The film, like many of von Trier’s agonised works, was inspired by the director’s own clinical depression. After learning in a therapy session that depressed people often react calmly to crises because they are primed to expect the worst, the Danish director amplified this idea to imagine how the end of the world would appear to someone who has already given up on life. Directially, Melancholia is one of von Trier’s finest movies, melding the slow-motion, free-fall beauty of cosmic destruction with the painful, raw intimacy of the everyday. In this world, beauty and the sublime are reserved exclusively for planetary annihilation. A lengthy opening sequence depicts some of the film’s most iconic shots as life reaches a triumphant, catastrophic crescendo.
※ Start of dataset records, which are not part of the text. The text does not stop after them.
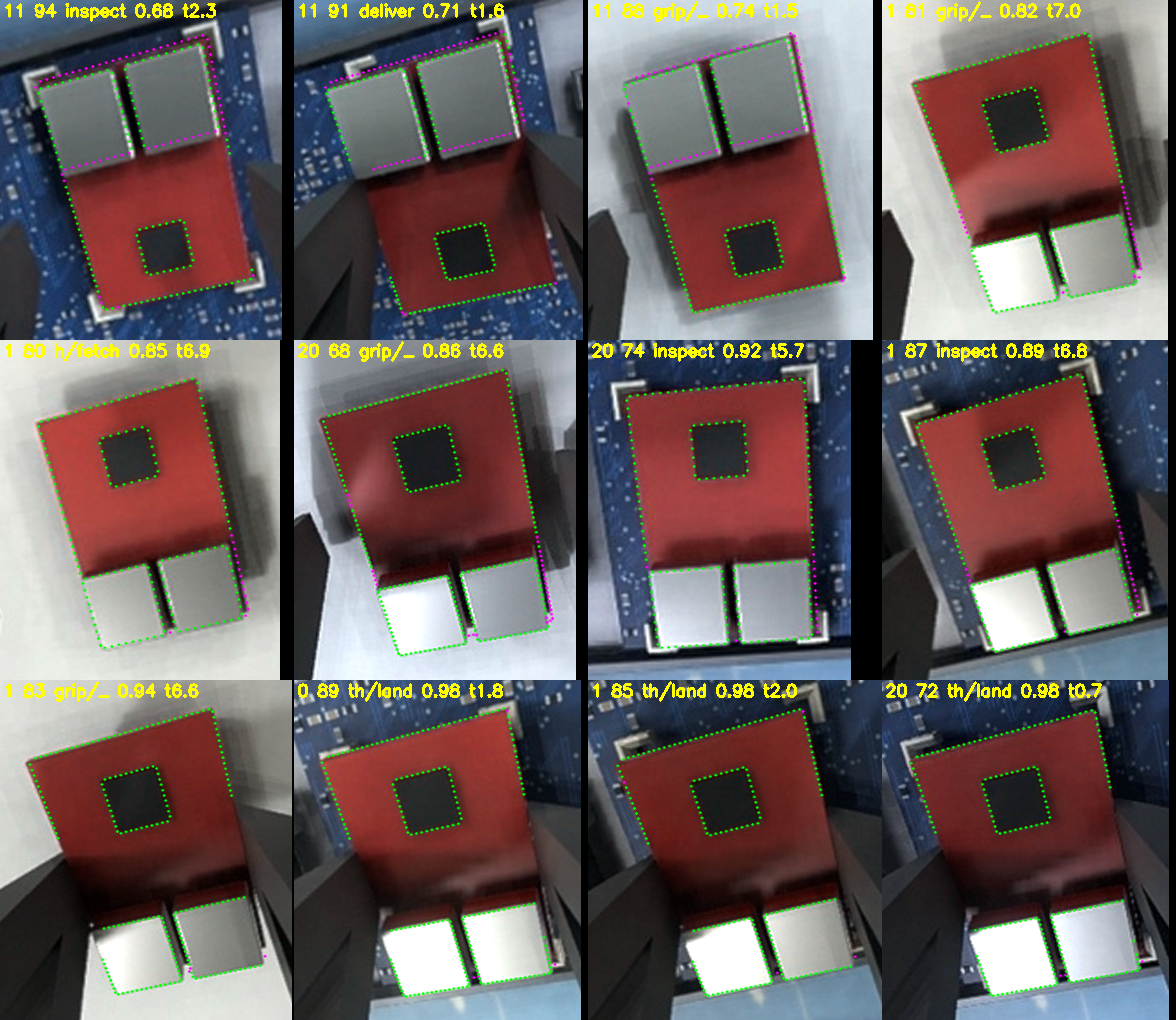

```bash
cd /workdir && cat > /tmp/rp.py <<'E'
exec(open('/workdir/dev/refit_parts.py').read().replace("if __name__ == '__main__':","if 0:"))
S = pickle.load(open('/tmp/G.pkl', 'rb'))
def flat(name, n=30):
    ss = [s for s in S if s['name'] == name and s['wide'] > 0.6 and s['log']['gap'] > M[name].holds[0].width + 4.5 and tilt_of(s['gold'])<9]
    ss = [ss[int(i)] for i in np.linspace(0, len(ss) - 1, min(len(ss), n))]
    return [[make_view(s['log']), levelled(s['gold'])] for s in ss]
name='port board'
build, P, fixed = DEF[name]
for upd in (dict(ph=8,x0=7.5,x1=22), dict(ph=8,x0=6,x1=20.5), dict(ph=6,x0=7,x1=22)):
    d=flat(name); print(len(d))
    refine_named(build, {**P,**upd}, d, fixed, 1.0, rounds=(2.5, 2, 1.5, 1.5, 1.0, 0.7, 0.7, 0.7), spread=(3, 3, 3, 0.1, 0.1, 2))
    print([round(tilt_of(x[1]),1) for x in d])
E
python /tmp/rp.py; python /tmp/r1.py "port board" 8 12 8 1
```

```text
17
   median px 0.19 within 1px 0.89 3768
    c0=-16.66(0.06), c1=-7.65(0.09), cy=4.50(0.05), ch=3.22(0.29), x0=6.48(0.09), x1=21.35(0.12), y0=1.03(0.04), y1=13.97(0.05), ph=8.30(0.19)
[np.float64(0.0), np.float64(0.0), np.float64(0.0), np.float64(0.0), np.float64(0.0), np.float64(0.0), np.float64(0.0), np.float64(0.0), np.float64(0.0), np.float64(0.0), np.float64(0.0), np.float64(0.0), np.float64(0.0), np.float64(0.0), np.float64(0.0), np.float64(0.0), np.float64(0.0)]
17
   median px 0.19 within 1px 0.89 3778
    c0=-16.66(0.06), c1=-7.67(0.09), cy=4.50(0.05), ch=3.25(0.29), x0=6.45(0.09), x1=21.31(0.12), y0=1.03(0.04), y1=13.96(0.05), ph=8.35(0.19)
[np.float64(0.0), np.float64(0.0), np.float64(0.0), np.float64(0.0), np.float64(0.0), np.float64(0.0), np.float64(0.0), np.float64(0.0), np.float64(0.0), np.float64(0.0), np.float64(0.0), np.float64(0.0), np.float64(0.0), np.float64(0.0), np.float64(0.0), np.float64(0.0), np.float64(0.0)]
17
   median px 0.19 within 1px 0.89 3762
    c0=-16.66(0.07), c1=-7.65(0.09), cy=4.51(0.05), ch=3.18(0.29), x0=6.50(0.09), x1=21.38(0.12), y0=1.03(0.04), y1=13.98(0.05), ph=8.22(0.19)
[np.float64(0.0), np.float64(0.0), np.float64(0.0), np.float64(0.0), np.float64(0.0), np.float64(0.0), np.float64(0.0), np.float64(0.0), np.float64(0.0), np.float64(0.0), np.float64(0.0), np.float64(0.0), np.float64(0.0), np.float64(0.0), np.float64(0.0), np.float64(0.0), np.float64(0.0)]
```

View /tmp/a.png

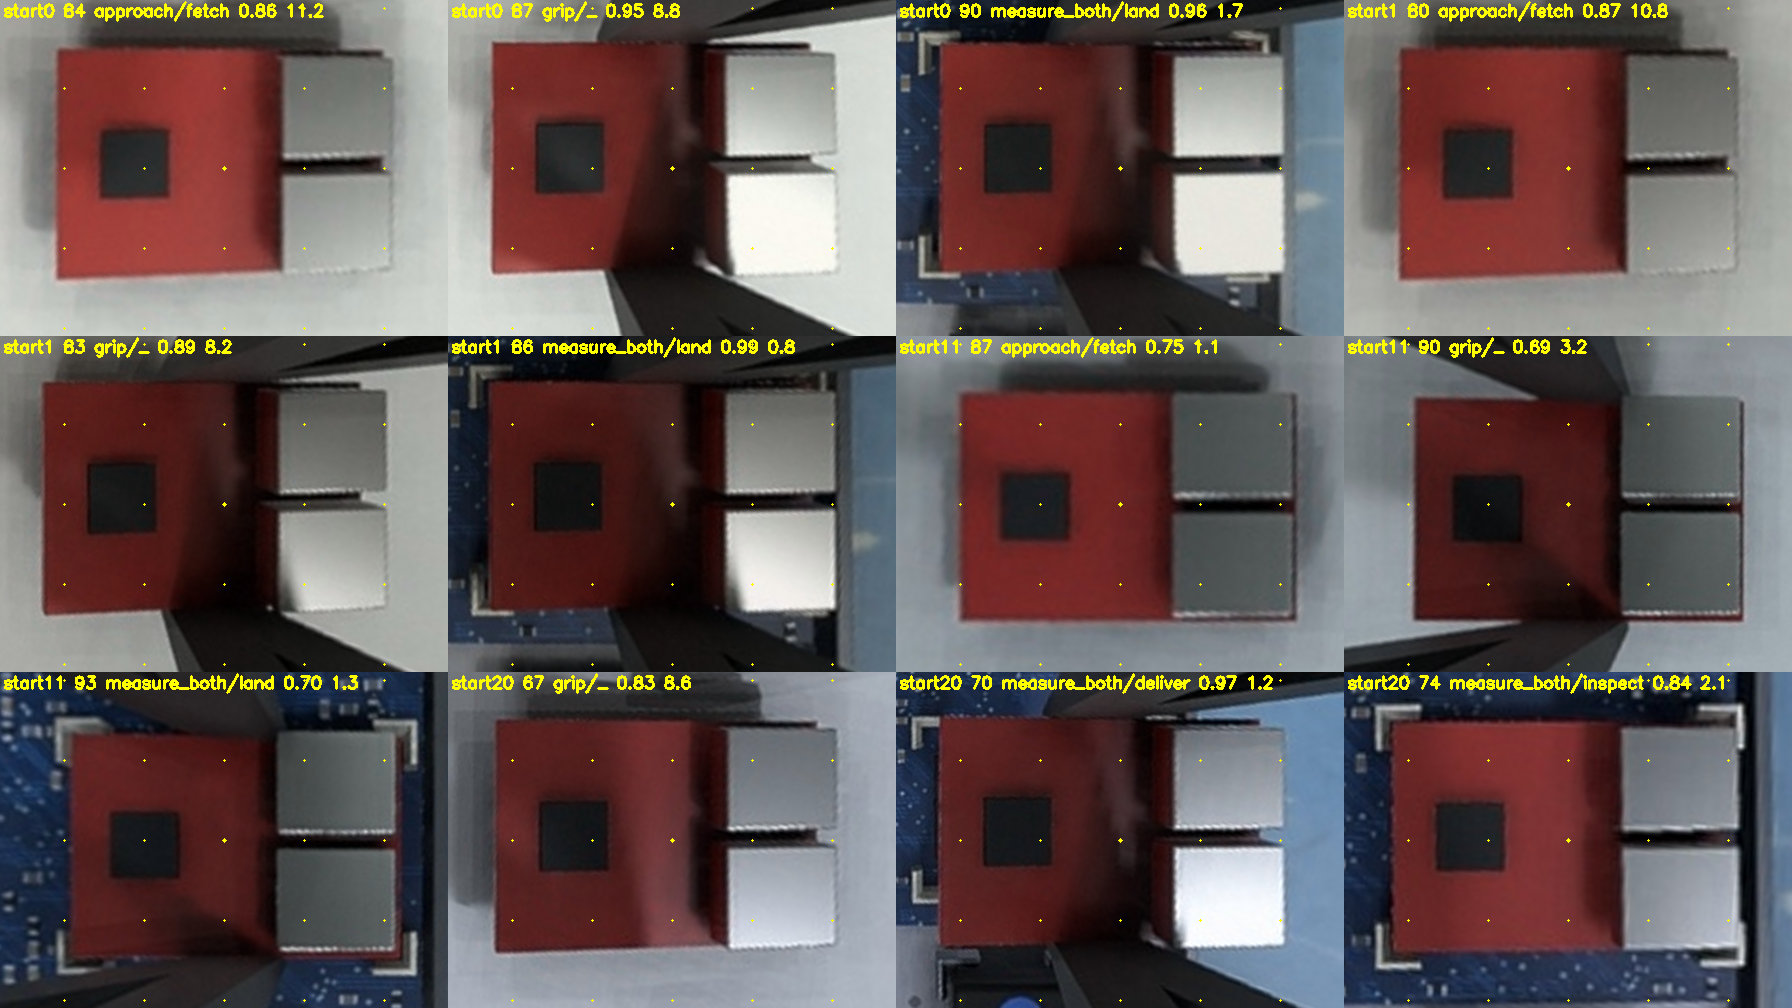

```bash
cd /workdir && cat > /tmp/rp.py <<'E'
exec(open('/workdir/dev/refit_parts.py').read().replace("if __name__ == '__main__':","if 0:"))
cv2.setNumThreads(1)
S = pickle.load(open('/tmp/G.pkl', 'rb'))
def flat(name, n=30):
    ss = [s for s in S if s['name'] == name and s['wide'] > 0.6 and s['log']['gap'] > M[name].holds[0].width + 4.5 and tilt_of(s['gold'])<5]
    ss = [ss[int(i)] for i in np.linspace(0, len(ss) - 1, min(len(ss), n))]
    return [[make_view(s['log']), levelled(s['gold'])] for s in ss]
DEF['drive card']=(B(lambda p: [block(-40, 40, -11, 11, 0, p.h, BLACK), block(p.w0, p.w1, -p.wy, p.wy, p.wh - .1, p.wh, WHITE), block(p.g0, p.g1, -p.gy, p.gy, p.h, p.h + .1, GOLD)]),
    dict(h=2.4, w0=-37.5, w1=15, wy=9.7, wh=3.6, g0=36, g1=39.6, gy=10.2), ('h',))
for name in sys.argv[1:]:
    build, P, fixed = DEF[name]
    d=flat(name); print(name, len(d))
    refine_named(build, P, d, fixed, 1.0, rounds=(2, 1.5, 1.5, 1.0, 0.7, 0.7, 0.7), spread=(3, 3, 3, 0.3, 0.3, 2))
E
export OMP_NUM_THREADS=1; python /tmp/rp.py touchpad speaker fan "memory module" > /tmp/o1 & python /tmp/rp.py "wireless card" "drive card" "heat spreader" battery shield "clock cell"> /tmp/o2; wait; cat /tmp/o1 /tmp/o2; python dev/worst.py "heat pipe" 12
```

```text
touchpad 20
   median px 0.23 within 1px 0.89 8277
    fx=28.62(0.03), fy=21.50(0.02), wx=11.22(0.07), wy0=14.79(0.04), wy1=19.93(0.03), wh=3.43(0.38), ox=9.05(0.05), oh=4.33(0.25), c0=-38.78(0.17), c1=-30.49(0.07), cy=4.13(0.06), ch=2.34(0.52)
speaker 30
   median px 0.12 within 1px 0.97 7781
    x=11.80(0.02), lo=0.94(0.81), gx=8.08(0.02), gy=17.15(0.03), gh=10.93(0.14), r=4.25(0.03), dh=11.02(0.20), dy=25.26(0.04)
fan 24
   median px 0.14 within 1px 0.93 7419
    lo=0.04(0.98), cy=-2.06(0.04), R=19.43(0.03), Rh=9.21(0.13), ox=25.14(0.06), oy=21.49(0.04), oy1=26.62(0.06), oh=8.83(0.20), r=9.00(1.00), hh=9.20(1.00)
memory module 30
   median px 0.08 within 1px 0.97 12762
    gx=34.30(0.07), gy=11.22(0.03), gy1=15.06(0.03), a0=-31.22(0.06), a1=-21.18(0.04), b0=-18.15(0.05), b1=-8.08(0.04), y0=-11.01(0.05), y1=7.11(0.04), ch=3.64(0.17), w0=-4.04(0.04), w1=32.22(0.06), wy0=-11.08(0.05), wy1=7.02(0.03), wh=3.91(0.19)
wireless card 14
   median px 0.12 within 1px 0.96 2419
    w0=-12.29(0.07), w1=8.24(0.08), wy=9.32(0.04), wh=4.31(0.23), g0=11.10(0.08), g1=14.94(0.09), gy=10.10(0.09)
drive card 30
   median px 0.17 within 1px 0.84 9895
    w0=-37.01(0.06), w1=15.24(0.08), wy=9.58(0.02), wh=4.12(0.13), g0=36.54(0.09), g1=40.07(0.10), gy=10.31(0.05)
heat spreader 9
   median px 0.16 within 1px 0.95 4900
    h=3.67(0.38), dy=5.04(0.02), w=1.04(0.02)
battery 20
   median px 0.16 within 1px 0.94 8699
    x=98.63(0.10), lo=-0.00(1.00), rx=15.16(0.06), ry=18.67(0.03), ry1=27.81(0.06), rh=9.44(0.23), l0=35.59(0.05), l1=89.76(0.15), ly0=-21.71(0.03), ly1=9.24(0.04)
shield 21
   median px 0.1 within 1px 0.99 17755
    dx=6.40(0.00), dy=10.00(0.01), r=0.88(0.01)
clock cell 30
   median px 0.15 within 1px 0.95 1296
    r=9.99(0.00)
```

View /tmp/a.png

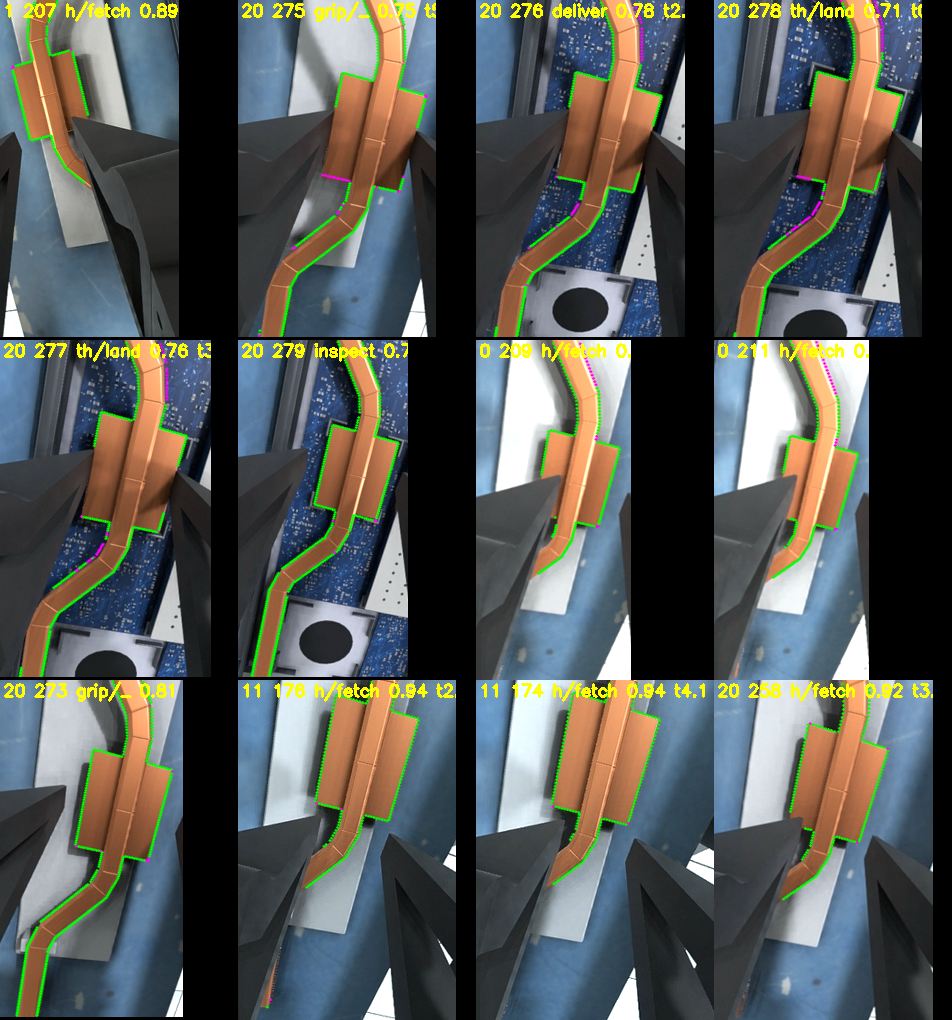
This opening introduces a Justine doused in an ethereal glow, awash with calm. It is no coincidence that she drifts slowly down a river, her mood mapped onto the waters perforating the fabric of her wedding dress. Sailing along her own coffin ship, she calmly awaits an eternal slumber—a dark inversion of a dazzling Sleeping Beauty, appearing as though she has spent her whole life waiting to wake up. For this weary, depressed soul, eternal sleep is more peaceful than words can convey. Floating down a river as the planet faces imminent destruction is nothing compared to the ice-cold brutality of being shepherded into baths or out of her bedroom by strait-laced, condescending figures who insist she will become herself again if she just adheres to ordinary social conventions.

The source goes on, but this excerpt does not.